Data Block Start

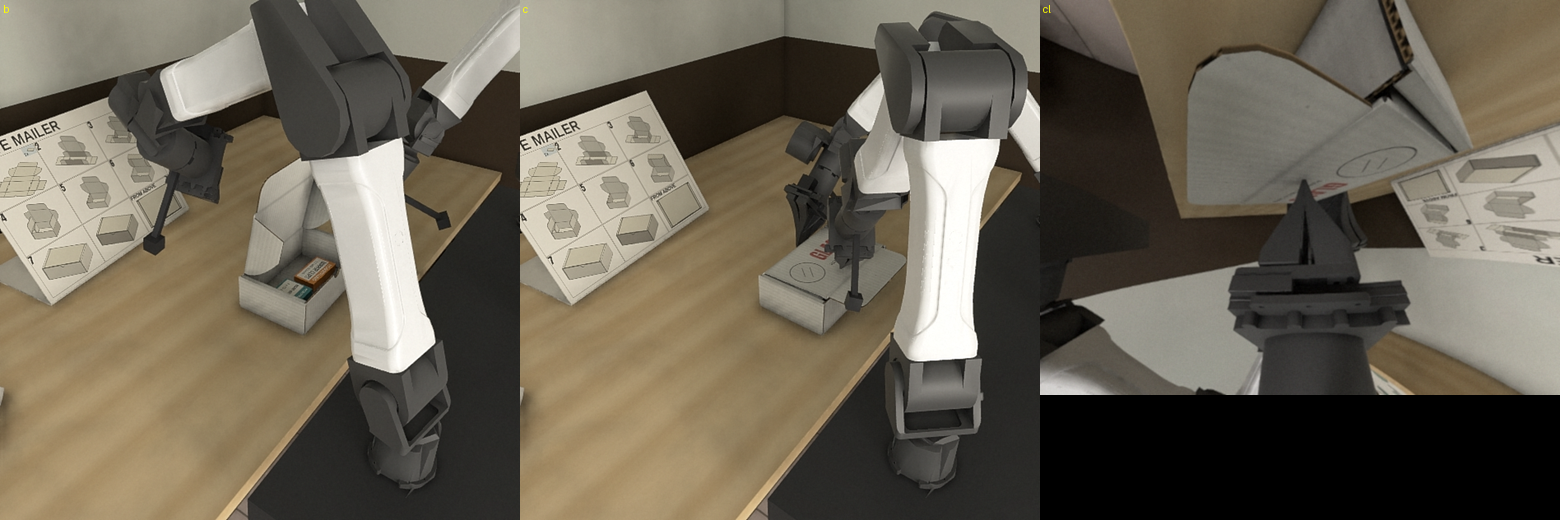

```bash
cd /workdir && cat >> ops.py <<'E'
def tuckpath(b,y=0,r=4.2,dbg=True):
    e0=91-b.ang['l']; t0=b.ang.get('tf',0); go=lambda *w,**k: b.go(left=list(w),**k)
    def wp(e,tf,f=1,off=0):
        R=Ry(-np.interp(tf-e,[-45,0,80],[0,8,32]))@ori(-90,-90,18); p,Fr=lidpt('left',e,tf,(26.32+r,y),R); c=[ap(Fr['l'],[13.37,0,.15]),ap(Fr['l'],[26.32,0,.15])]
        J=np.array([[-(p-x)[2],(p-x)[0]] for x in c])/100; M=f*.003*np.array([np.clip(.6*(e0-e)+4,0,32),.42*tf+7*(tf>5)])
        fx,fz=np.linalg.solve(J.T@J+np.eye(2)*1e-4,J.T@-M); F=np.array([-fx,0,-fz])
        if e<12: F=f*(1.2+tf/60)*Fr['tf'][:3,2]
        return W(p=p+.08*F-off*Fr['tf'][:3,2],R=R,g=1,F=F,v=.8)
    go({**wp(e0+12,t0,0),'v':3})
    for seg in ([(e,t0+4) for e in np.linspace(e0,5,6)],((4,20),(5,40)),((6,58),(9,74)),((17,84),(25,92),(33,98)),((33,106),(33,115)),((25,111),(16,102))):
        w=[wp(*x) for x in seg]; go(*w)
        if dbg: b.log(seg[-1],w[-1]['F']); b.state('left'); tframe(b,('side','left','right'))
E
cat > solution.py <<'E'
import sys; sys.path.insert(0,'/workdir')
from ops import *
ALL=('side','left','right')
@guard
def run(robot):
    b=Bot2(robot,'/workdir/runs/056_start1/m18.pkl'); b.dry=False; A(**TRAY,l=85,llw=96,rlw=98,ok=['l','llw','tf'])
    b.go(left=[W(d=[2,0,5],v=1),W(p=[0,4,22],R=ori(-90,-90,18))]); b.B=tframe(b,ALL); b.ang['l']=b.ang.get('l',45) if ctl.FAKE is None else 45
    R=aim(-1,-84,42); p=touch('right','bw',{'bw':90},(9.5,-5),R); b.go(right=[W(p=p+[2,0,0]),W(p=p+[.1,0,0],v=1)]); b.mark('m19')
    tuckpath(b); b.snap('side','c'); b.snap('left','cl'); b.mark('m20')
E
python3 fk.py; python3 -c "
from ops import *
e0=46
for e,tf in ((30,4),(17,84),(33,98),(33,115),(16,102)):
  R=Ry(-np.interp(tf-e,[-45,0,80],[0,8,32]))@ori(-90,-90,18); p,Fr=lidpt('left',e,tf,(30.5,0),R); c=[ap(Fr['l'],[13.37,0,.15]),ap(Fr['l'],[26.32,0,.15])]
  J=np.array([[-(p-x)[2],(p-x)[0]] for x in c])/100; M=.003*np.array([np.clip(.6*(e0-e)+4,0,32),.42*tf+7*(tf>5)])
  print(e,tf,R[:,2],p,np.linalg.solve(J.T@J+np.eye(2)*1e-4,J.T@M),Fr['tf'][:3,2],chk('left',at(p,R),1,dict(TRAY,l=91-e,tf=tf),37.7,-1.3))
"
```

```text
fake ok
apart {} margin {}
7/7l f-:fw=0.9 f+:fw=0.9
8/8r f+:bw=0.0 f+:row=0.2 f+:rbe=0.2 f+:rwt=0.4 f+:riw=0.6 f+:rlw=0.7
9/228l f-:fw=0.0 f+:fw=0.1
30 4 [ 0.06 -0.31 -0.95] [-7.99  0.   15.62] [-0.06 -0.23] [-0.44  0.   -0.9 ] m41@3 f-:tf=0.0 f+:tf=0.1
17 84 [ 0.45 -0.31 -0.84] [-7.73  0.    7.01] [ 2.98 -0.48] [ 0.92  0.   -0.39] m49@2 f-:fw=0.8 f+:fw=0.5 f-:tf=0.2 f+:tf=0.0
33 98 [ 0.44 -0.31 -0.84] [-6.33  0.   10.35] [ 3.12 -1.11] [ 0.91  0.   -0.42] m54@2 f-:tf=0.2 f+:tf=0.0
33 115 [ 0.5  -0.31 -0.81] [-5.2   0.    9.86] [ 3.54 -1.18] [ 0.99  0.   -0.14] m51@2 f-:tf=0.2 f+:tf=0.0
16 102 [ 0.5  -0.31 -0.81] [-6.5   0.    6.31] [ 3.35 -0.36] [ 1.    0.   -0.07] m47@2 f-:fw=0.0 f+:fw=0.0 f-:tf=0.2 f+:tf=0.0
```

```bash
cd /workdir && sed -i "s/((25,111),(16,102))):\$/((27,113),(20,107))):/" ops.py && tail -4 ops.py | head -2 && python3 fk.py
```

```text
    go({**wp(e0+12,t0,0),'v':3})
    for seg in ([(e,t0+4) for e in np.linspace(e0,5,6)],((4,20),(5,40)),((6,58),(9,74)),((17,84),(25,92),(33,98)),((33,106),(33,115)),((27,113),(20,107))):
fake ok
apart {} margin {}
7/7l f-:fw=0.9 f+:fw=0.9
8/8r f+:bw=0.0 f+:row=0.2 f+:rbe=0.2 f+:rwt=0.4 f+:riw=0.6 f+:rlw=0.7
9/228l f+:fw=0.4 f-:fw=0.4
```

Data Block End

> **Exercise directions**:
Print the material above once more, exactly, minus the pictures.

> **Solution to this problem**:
```bash
cd /workdir && cat >> ops.py <<'E'
def tuckpath(b,y=0,r=4.2,dbg=True):
    e0=91-b.ang['l']; t0=b.ang.get('tf',0); go=lambda *w,**k: b.go(left=list(w),**k)
    def wp(e,tf,f=1,off=0):
        R=Ry(-np.interp(tf-e,[-45,0,80],[0,8,32]))@ori(-90,-90,18); p,Fr=lidpt('left',e,tf,(26.32+r,y),R); c=[ap(Fr['l'],[13.37,0,.15]),ap(Fr['l'],[26.32,0,.15])]
        J=np.array([[-(p-x)[2],(p-x)[0]] for x in c])/100; M=f*.003*np.array([np.clip(.6*(e0-e)+4,0,32),.42*tf+7*(tf>5)])
        fx,fz=np.linalg.solve(J.T@J+np.eye(2)*1e-4,J.T@-M); F=np.array([-fx,0,-fz])
        if e<12: F=f*(1.2+tf/60)*Fr['tf'][:3,2]
        return W(p=p+.08*F-off*Fr['tf'][:3,2],R=R,g=1,F=F,v=.8)
    go({**wp(e0+12,t0,0),'v':3})
    for seg in ([(e,t0+4) for e in np.linspace(e0,5,6)],((4,20),(5,40)),((6,58),(9,74)),((17,84),(25,92),(33,98)),((33,106),(33,115)),((25,111),(16,102))):
        w=[wp(*x) for x in seg]; go(*w)
        if dbg: b.log(seg[-1],w[-1]['F']); b.state('left'); tframe(b,('side','left','right'))
E
cat > solution.py <<'E'
import sys; sys.path.insert(0,'/workdir')
from ops import *
ALL=('side','left','right')
@guard
def run(robot):
    b=Bot2(robot,'/workdir/runs/056_start1/m18.pkl'); b.dry=False; A(**TRAY,l=85,llw=96,rlw=98,ok=['l','llw','tf'])
    b.go(left=[W(d=[2,0,5],v=1),W(p=[0,4,22],R=ori(-90,-90,18))]); b.B=tframe(b,ALL); b.ang['l']=b.ang.get('l',45) if ctl.FAKE is None else 45
    R=aim(-1,-84,42); p=touch('right','bw',{'bw':90},(9.5,-5),R); b.go(right=[W(p=p+[2,0,0]),W(p=p+[.1,0,0],v=1)]); b.mark('m19')
    tuckpath(b); b.snap('side','c'); b.snap('left','cl'); b.mark('m20')
E
python3 fk.py; python3 -c "
from ops import *
e0=46
for e,tf in ((30,4),(17,84),(33,98),(33,115),(16,102)):
  R=Ry(-np.interp(tf-e,[-45,0,80],[0,8,32]))@ori(-90,-90,18); p,Fr=lidpt('left',e,tf,(30.5,0),R); c=[ap(Fr['l'],[13.37,0,.15]),ap(Fr['l'],[26.32,0,.15])]
  J=np.array([[-(p-x)[2],(p-x)[0]] for x in c])/100; M=.003*np.array([np.clip(.6*(e0-e)+4,0,32),.42*tf+7*(tf>5)])
  print(e,tf,R[:,2],p,np.linalg.solve(J.T@J+np.eye(2)*1e-4,J.T@M),Fr['tf'][:3,2],chk('left',at(p,R),1,dict(TRAY,l=91-e,tf=tf),37.7,-1.3))
"
```

```text
fake ok
apart {} margin {}
7/7l f-:fw=0.9 f+:fw=0.9
8/8r f+:bw=0.0 f+:row=0.2 f+:rbe=0.2 f+:rwt=0.4 f+:riw=0.6 f+:rlw=0.7
9/228l f-:fw=0.0 f+:fw=0.1
30 4 [ 0.06 -0.31 -0.95] [-7.99  0.   15.62] [-0.06 -0.23] [-0.44  0.   -0.9 ] m41@3 f-:tf=0.0 f+:tf=0.1
17 84 [ 0.45 -0.31 -0.84] [-7.73  0.    7.01] [ 2.98 -0.48] [ 0.92  0.   -0.39] m49@2 f-:fw=0.8 f+:fw=0.5 f-:tf=0.2 f+:tf=0.0
33 98 [ 0.44 -0.31 -0.84] [-6.33  0.   10.35] [ 3.12 -1.11] [ 0.91  0.   -0.42] m54@2 f-:tf=0.2 f+:tf=0.0
33 115 [ 0.5  -0.31 -0.81] [-5.2   0.    9.86] [ 3.54 -1.18] [ 0.99  0.   -0.14] m51@2 f-:tf=0.2 f+:tf=0.0
16 102 [ 0.5  -0.31 -0.81] [-6.5   0.    6.31] [ 3.35 -0.36] [ 1.    0.   -0.07] m47@2 f-:fw=0.0 f+:fw=0.0 f-:tf=0.2 f+:tf=0.0
```

```bash
cd /workdir && sed -i "s/((25,111),(16,102))):\$/((27,113),(20,107))):/" ops.py && tail -4 ops.py | head -2 && python3 fk.py
```

```text
    go({**wp(e0+12,t0,0),'v':3})
    for seg in ([(e,t0+4) for e in np.linspace(e0,5,6)],((4,20),(5,40)),((6,58),(9,74)),((17,84),(25,92),(33,98)),((33,106),(33,115)),((27,113),(20,107))):
fake ok
apart {} margin {}
7/7l f-:fw=0.9 f+:fw=0.9
8/8r f+:bw=0.0 f+:row=0.2 f+:rbe=0.2 f+:rwt=0.4 f+:riw=0.6 f+:rlw=0.7
9/228l f+:fw=0.4 f-:fw=0.4
```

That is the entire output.